Sun Sep 28 2003 20:25:
I have filled another scrapbook, and have gotten the family history to where we moved to Arvin. (August 1987). This means I only have about five more years to put in a book. I'm wondering if it will all fit in one book--probably not. I'll probably have to buy two more. I wonder what the Creative Memories lady will do for business if my scrapbooks are finished?
Mon Sep 29 2003 18:14:
OK, today is the day. It is really going to happen. I am going to clean out my refrigerator. Right. Now.

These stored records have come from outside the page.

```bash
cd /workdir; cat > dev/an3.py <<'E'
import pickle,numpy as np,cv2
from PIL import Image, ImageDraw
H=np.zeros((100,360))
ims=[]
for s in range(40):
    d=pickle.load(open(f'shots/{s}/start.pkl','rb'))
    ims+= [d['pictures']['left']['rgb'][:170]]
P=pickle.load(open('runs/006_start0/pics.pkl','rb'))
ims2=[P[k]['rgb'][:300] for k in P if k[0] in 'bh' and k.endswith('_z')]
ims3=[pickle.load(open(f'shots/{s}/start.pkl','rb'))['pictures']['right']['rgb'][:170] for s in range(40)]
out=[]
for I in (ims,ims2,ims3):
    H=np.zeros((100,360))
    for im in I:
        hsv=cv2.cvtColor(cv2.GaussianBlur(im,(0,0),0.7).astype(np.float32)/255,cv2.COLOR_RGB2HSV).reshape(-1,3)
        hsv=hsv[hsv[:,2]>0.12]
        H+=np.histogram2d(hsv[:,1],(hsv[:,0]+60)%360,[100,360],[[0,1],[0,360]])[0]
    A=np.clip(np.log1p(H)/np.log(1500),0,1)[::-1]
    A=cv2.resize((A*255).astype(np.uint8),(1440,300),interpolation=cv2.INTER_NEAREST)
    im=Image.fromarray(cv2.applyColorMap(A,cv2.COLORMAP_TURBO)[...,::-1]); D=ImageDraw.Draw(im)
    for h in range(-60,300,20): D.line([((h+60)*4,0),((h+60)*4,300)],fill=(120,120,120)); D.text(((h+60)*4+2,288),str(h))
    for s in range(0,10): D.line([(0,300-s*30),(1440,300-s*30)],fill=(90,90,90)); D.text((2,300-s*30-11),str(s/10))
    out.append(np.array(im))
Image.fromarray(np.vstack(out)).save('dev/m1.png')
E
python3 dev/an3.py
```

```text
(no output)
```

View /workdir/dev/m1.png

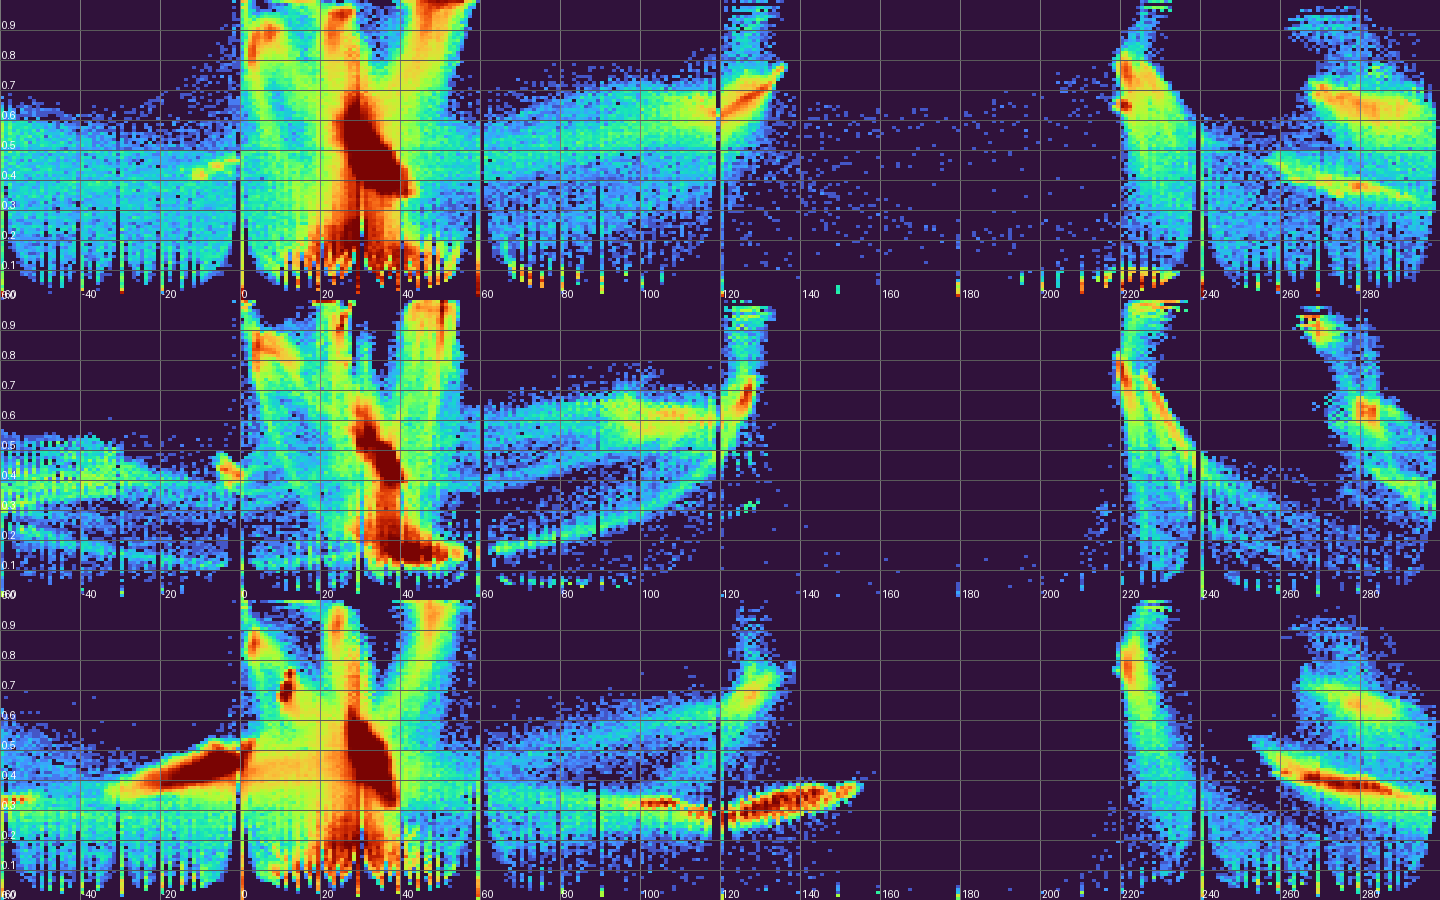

Juan is going to seed the yard with winter ryegrass on October 15, so I need to have the vegetable garden all pulled out by then. However, the Amundsens are going to come over Saturday morning and help me. Bless their hearts. I have to get the Langleys to come for the rosebush and the Welches to come for the wisteria. (All my landscaping mistakes!) I decided where I would move the strawberries. Tue Sep 30 2003 15:22:
I was going to make pasta salad using the cherry tomatoes from the plant I was going to rip out today, but I forgot some of the ingredients when I went to the grocery store yesterday. I think instead of ripping out the tomato plant, I will pull some weeds.
Tue Sep 30 2003 18:21:
Oh, dear. The UPS has delivered 100 daffodil bulbs. I wasn't expecting them for another three weeks, and I'm not quite ready for them. I guess everything else goes on hold while I do the fall yard work!